Tara: That’s really valuable advice for a business owner, I think, if you take your money and spend it when it comes in, you’re not going to last very long. Having a budget and a plan is something that a lot of entrepreneurs don’t start out doing. Along those lines of giving advice, and I really appreciate that, I think it’s important to share that, what advice have you received, what single piece of advice might you say you’ve received that has been the most valuable to you as you’ve moved through your career or your personal life, too, I guess?
John: Two things I would say is just don’t quit. A lot of people quit before they achieve their goal and I think everything is achievable if you have persistence and you have just the vision of not quitting until you attain what you’re after. And the other thing I would say is get out from behind your computer, don’t expect to get all your business online because people have to know you, like you, and trust you before they do business with you. And that’s going to take face-to-face interactions, so get out in your local community, go and be in a room where you’re not in a room full of developers and designers, go and be in a room where you’re the only designer and developer, and you’re going to get that business a lot quicker.
Liam: That’s a great point John.
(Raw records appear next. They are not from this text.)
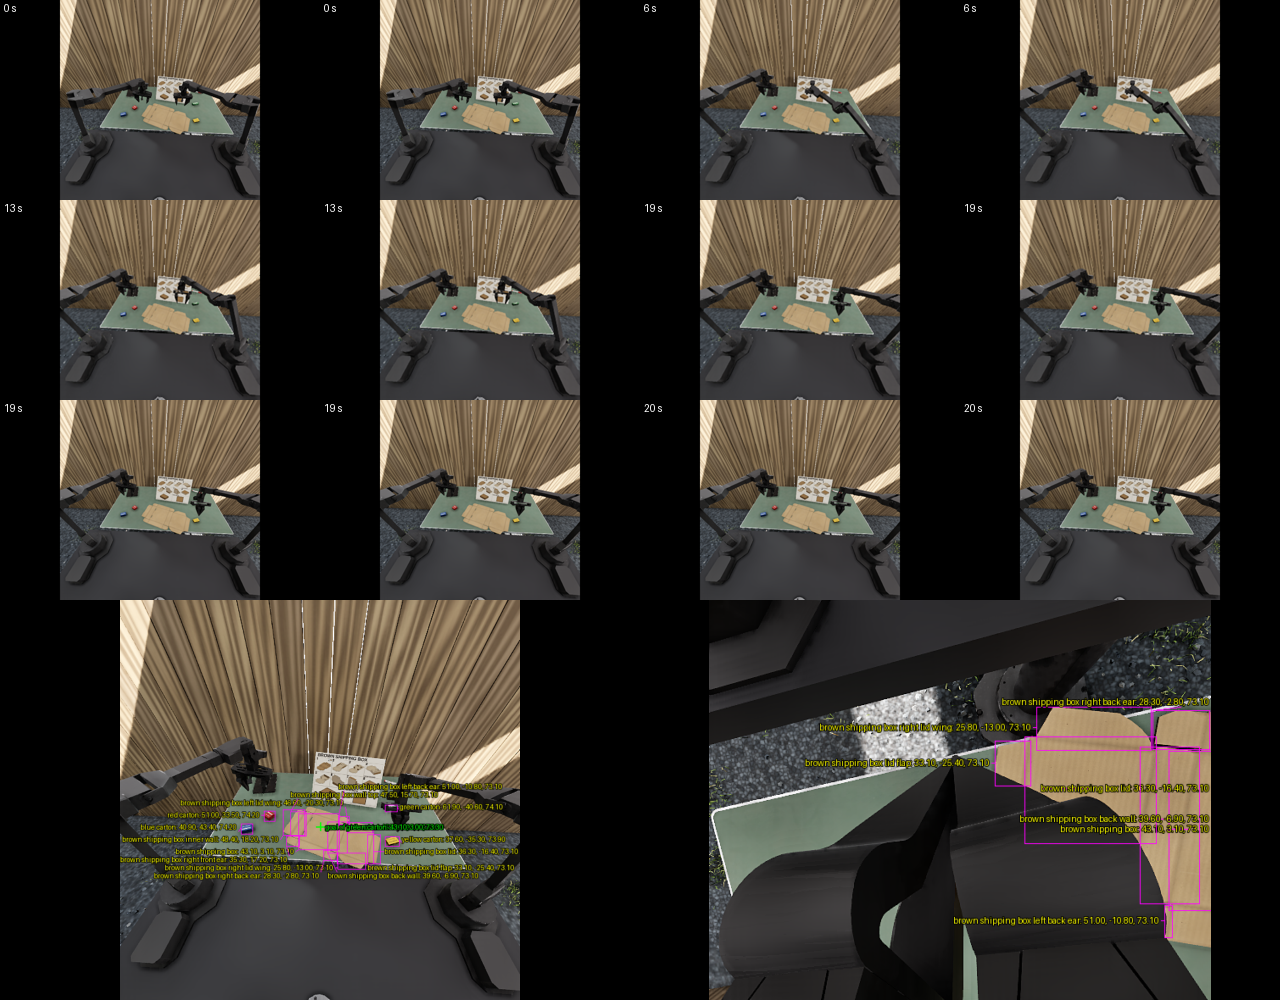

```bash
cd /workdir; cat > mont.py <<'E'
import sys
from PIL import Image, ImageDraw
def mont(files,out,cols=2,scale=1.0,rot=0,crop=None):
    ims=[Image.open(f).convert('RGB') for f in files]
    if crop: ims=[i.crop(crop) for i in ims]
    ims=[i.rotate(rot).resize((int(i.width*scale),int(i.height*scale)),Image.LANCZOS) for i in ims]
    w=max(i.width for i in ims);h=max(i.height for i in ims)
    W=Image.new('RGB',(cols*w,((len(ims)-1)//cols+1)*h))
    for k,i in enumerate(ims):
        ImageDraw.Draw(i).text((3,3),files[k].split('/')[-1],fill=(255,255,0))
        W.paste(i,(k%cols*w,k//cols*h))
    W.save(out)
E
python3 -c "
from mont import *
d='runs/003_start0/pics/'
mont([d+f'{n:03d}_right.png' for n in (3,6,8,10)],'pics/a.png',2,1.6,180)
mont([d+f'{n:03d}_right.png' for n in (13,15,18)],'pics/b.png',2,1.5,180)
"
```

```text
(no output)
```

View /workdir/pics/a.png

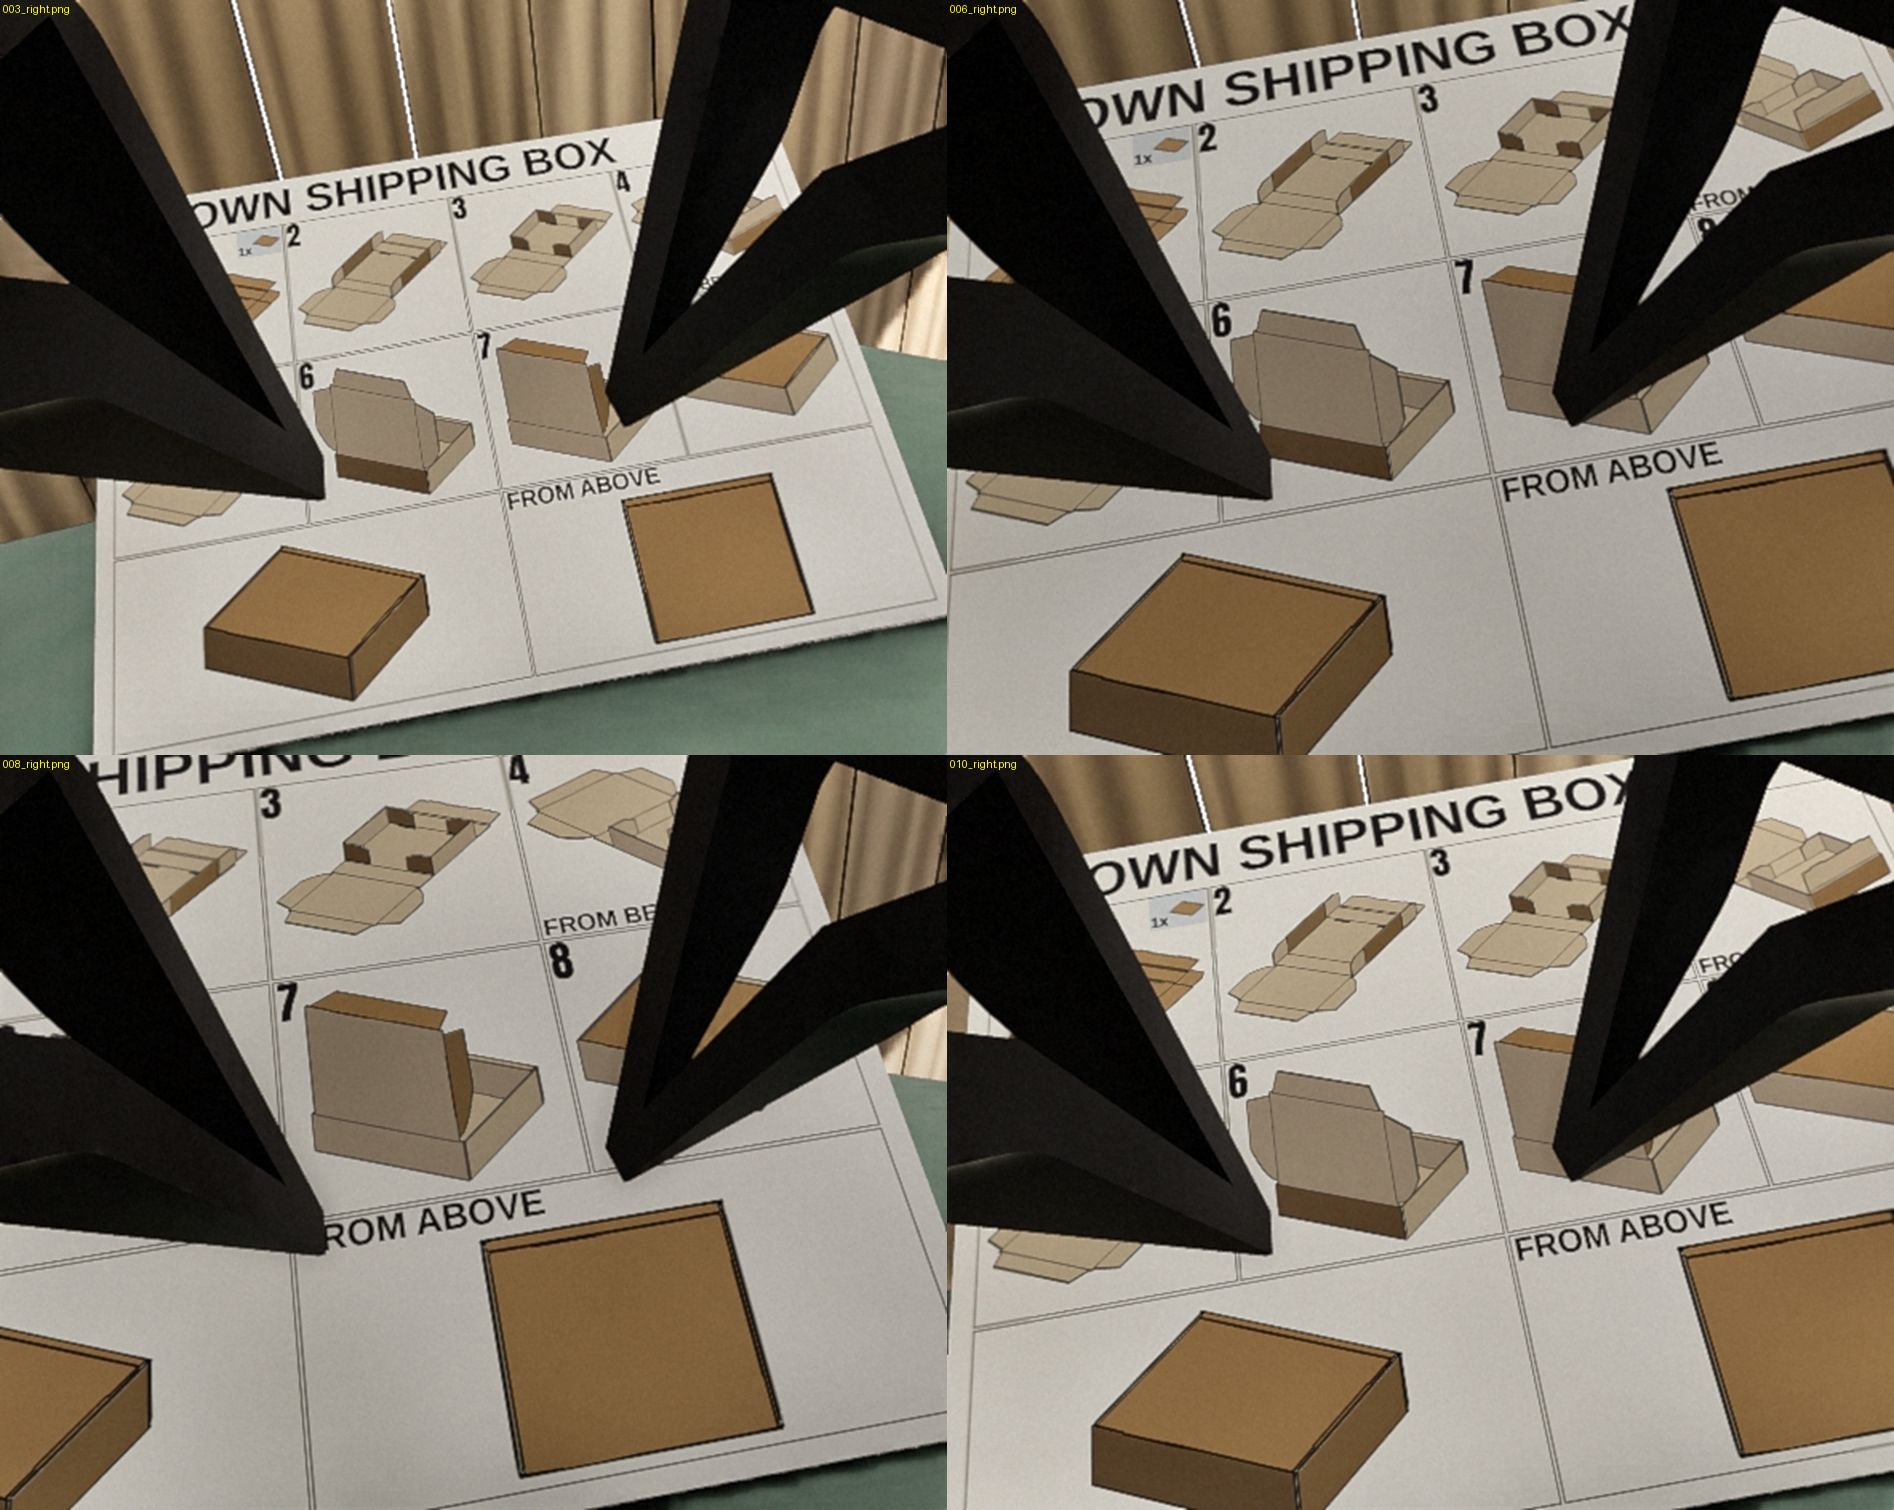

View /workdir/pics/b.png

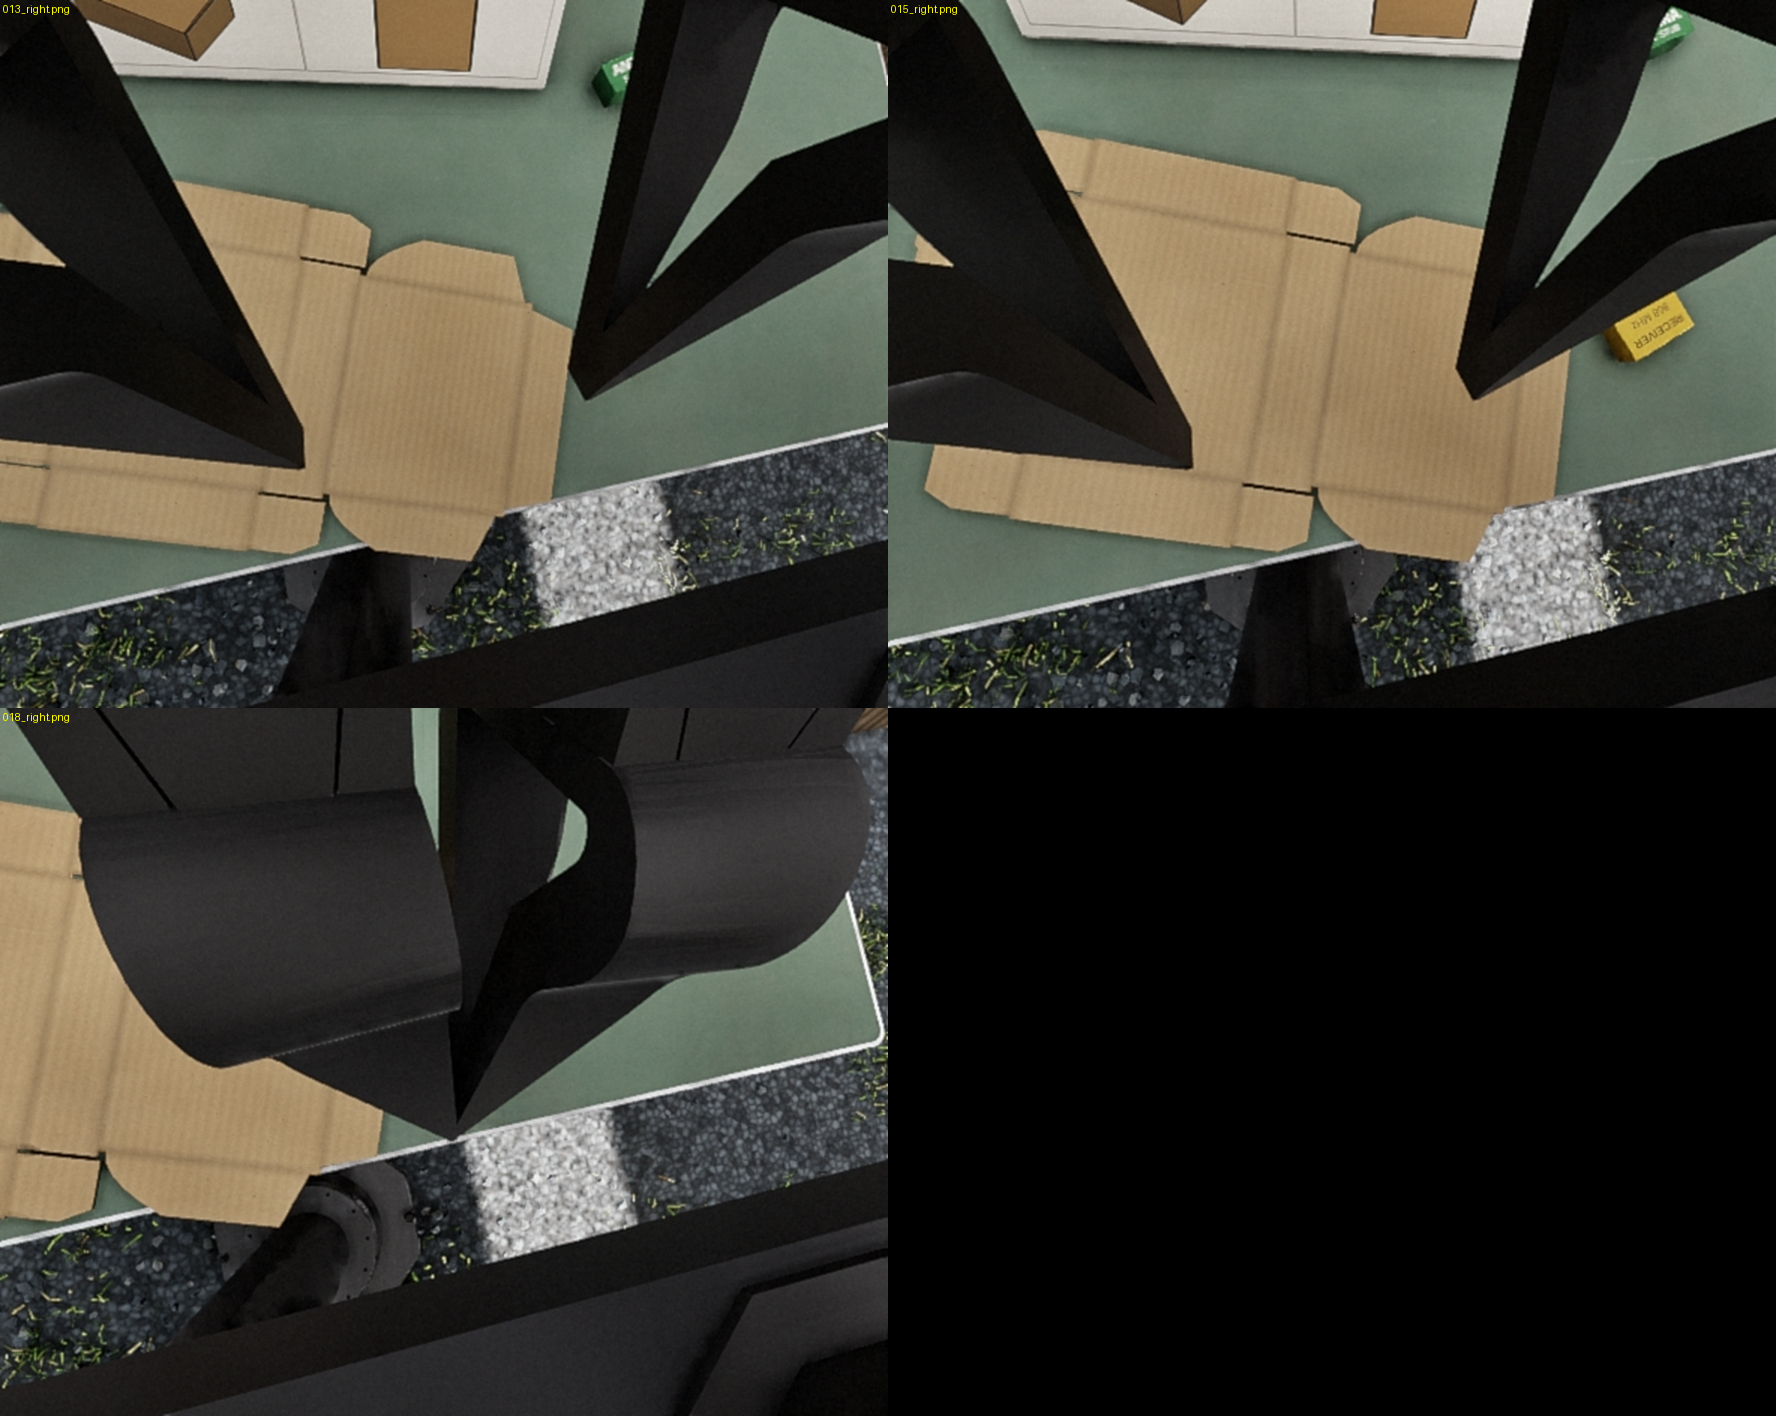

We hear so much about it in tech community, “Oh, we can work wherever we want, we can do our job wherever we are.” And you’re absolutely right from a technical standpoint, but if we’re not in front of somebody, if we’re not sharing a coffee or grabbing a beer or having a conversation with people, there’s not going to be that trust, there’s not going to be that, “He’s a good person, I would want to work with him. She’s really intelligent, I want to work with her.” It’s just an email address. That’s a super fantastic point, especially for a community that perhaps prefers to communicate online rather than in person, thanks for sharing that.
Tara: Yeah, and also that communicates only like with like, I think your point also about getting out and meeting people, being the only developer or a designer in the room is something that’s outside of the comfort zone of many of us, we like to hang out with people who we have a lot in common with, and sometimes it helps to get out and learn from other people, and broaden your horizons a bit, that is great advice. Thank you.
John: You’re welcome.
Liam: John, you have talked about transitioning away from the development and build side of things, it’s still part of your business, particularly as it relates to SEO. How have you managed to deal with clients who maybe you are having an ongoing relationship with in a sense of technical support or their businesses evolving so they want a new section of their website, they want a new template, they want a new expanded aspect of it? Are you still engaging with that, are you quietly telling them to go away, how does that work for you, how do you manage the relationship of that?
John: That’s an excellent question. I do have ongoing people that I have retainers with, I still do development for them. Essentially, I’ll let them know, “This is something else that I’m doing, do you know anyone that could benefit from that?” But I still provide service to them, I haven’t told them to go away. I do have clients that I’ve priced out where it’s as my rate has changed, they’re just, I can’t keep doing that. So I’ll recommend somebody else that’s more within their budget, and that’s fine. But as far as legacy clients, they’re great, I still have them, I still service them.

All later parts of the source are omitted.